35 N.W.2d 521, 227 Minn. 365, 1949 Minn. LEXIS 491
CourtSupreme Court of Minnesota
DecidedJanuary 7, 1949
DocketNo. 34,730.
StatusPublished
Cited by7 cases

This text of 35 N.W.2d 521 (Murray v. Wilson) is published on Counsel Stack Legal Research, covering Supreme Court of Minnesota primary law. Counsel Stack provides free access to over 12 million legal documents including statutes, case law, regulations, and constitutions.

Bluebook
Murray v. Wilson, 35 N.W.2d 521, 227 Minn. 365, 1949 Minn. LEXIS 491 (Mich. 1949).

Opinions

Thomas Gallagher, Justice.

Action for personal injuries sustained by plaintiff, a pedestrian, on December 19,1946, when struck by defendant’s car at the intersection of Lake avenue south and Eighth street in Duluth. The jury returned a verdict of $4,700 for plaintiff. From an order denying defendant’s motion for a new trial, this appeal is taken.

Plaintiff had been a passenger on a bus traveling south on Lake avenue south and had been discharged therefrom at the northwest corner of said intersection, near her home. While attempting to cross Lake avenue south from the west to the east side thereof, she was struck by defendant’s car traveling south on Lake avenue south as it passed to the left of the bus at the intersection. It is undisputed that in passing the bus defendant drove some four or five feet to the left thereof and to the left of the center of Lake avenue south.

Plaintiff testified that in crossing over Lake avenue south she walked on the extension of the northerly crosswalk of Eighth street. *367 The evidence disclosed that defendant’s car skidded a distance of some 20 feet before coming to a stop after the accident, finally coming to rest two feet west of the east curb of Lake avenue south and two feet north of the south line of Eighth street.
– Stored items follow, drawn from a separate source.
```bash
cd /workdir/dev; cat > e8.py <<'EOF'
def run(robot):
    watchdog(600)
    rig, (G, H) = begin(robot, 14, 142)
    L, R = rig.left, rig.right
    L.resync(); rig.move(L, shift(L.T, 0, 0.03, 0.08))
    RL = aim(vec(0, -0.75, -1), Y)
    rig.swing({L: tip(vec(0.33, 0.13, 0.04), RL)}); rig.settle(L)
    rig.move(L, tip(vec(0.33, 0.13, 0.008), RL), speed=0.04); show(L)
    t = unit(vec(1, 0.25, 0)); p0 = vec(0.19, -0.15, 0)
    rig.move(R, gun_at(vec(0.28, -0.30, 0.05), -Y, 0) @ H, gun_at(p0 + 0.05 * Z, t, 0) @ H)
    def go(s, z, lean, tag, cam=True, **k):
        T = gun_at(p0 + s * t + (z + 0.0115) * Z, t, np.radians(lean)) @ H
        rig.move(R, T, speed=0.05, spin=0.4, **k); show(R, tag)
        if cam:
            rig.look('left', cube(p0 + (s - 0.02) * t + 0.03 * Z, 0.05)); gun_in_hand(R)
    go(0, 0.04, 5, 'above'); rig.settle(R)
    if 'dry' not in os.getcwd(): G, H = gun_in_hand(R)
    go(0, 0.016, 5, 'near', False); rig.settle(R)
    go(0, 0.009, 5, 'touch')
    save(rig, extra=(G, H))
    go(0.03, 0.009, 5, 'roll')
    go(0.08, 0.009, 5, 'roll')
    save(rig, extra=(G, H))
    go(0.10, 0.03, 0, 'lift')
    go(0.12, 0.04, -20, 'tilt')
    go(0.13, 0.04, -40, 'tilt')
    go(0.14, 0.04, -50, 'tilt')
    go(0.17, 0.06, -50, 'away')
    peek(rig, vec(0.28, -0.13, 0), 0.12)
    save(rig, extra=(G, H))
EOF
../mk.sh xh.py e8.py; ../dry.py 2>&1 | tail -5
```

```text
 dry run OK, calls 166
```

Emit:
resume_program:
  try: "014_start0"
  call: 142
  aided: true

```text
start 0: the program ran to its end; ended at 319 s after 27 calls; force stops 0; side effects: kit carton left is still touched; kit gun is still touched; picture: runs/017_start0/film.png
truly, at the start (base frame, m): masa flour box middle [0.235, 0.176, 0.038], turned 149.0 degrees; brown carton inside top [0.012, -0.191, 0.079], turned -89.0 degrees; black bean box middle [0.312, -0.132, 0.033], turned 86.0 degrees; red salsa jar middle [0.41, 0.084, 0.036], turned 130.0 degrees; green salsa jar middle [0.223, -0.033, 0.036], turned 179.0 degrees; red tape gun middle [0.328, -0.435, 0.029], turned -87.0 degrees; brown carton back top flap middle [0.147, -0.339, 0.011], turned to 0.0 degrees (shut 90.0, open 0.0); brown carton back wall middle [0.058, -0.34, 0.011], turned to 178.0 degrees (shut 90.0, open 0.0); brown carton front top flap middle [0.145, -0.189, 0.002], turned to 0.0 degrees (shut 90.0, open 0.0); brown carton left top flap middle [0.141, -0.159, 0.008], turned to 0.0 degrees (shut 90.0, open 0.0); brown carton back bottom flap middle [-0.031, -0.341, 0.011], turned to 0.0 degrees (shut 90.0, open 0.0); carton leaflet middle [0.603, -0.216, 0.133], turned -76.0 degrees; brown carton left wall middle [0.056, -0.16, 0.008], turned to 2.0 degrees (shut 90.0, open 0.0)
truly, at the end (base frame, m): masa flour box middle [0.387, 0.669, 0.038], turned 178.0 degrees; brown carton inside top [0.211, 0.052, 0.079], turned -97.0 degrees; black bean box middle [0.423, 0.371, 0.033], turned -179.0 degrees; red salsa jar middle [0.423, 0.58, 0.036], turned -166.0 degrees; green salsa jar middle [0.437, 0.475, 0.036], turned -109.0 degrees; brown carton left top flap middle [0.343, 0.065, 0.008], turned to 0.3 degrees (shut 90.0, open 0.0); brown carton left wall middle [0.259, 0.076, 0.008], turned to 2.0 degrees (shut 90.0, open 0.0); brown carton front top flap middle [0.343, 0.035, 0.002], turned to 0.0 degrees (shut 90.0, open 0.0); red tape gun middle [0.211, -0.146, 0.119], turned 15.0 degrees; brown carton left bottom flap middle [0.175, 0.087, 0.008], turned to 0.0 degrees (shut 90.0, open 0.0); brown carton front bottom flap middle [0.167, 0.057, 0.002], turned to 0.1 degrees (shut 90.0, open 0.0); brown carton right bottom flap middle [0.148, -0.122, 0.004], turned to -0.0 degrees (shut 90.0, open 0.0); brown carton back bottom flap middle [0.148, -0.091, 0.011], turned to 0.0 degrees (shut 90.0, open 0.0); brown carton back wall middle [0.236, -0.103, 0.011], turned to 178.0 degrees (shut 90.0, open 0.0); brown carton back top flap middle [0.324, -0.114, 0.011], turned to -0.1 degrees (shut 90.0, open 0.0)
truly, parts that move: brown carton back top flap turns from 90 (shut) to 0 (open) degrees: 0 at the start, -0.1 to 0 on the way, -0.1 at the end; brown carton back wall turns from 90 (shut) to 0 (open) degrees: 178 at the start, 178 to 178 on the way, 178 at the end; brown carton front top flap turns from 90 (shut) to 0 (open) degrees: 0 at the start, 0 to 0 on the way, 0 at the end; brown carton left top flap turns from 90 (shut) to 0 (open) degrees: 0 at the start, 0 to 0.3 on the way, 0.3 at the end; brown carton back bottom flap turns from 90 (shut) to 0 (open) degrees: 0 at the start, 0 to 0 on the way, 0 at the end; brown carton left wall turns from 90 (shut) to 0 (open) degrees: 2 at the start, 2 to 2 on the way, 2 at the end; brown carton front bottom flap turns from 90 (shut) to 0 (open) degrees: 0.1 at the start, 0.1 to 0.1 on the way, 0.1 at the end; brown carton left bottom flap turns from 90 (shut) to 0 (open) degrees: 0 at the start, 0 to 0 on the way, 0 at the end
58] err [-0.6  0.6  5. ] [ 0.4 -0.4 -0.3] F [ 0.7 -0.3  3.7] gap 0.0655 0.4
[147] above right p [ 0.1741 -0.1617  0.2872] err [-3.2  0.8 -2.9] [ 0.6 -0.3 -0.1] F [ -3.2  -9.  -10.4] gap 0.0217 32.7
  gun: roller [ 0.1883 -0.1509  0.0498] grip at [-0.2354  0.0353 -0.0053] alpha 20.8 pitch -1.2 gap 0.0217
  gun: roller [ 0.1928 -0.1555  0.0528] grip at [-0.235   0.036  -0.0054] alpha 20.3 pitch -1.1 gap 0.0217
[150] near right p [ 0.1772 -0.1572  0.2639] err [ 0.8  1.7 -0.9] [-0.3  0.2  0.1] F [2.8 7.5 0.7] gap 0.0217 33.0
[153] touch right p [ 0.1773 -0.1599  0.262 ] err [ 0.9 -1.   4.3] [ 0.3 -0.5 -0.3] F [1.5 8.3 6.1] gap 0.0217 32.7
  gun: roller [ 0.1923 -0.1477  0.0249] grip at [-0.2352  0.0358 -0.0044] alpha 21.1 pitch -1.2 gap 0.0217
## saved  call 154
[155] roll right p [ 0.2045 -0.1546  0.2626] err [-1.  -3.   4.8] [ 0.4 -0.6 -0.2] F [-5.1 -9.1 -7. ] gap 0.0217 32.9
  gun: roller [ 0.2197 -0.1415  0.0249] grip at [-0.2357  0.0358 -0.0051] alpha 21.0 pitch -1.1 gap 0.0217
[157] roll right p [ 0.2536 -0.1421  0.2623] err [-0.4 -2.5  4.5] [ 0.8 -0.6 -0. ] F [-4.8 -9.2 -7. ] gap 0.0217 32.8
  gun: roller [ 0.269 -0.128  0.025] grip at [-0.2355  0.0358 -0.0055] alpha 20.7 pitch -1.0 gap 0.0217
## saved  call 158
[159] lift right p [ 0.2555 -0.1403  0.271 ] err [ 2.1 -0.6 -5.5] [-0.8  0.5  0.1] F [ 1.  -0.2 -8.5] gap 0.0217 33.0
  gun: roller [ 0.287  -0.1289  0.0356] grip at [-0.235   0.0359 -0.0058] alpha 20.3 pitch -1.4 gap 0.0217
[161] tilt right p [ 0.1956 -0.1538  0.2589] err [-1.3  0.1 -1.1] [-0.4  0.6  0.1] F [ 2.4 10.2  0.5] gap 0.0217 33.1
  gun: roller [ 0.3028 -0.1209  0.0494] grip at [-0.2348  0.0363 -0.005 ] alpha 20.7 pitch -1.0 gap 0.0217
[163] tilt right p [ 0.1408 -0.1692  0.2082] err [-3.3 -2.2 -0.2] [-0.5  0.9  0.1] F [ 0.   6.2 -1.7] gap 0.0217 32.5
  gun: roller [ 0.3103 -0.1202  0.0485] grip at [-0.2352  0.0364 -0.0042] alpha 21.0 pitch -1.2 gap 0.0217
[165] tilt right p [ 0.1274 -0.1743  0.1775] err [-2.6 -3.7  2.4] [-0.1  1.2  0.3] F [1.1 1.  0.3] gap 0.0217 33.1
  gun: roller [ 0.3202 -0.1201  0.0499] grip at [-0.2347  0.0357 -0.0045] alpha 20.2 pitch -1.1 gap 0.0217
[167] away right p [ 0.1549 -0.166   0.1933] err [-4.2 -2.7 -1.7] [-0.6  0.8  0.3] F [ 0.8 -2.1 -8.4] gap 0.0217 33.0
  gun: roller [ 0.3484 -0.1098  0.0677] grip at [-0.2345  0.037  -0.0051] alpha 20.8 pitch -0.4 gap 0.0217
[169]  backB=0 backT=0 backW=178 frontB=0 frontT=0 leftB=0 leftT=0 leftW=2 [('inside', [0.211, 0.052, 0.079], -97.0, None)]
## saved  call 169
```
As a result of the accident, plaintiff was confined to the hospital for approximately six weeks, and to her home for an additional five weeks. She sustained injuries to her head, a slight concussion with some laceration of the scalp, swelling, and inflammation, and a compression fracture of the first lumbar vertebra. Medical testimony presented by her indicated that she would “always know that she has had a fractured vertebra because there are times when she will have more pain than others. She * * * may even have to resort to the brace at times.” She was over 65 years of age and unemployed at the time of the accident.

On appeal, defendant charges that the trial court erred in giving the following instructions:

“Except on a one-way roadway (and this was not a one-way roadway; traffic in both directions was provided for), no vehicle shall in overtaking and passing another vehicle or at any other time, be driven to the left side of the roadway under the following conditions: ‘When approaching within 100 feet of or traversing any intersection.’
“The driver of any vehicle traveling at an unlawful speed shall forfeit any right of way which he might otherwise have hereunder.
“If you find from the evidence that the plaintiff was walking across a portion of the intersection of Lake Avenue South and Eighth Street at the time she was struck and injured at a place clearly marked by pedestrian use as a crosswalk, then she would have the right of way over the approaching automobile of the defendant and she would have the right to assume that the defendant would yield to her such right of way until the contrary became apparent or until, in the exercise of ordinary care and prudence, she should have seen that the contrary was apparent.”

*368 Defendant further claims error in the trial court’s refusal to give defendant’s requested instructions as follows:

“There is no evidence in this case that plaintiff has sustained any permanent disability as a result of the accident involved herein.
“There is no evidence that plaintiff has sustained any loss of earnings by reason of the accident involved herein.”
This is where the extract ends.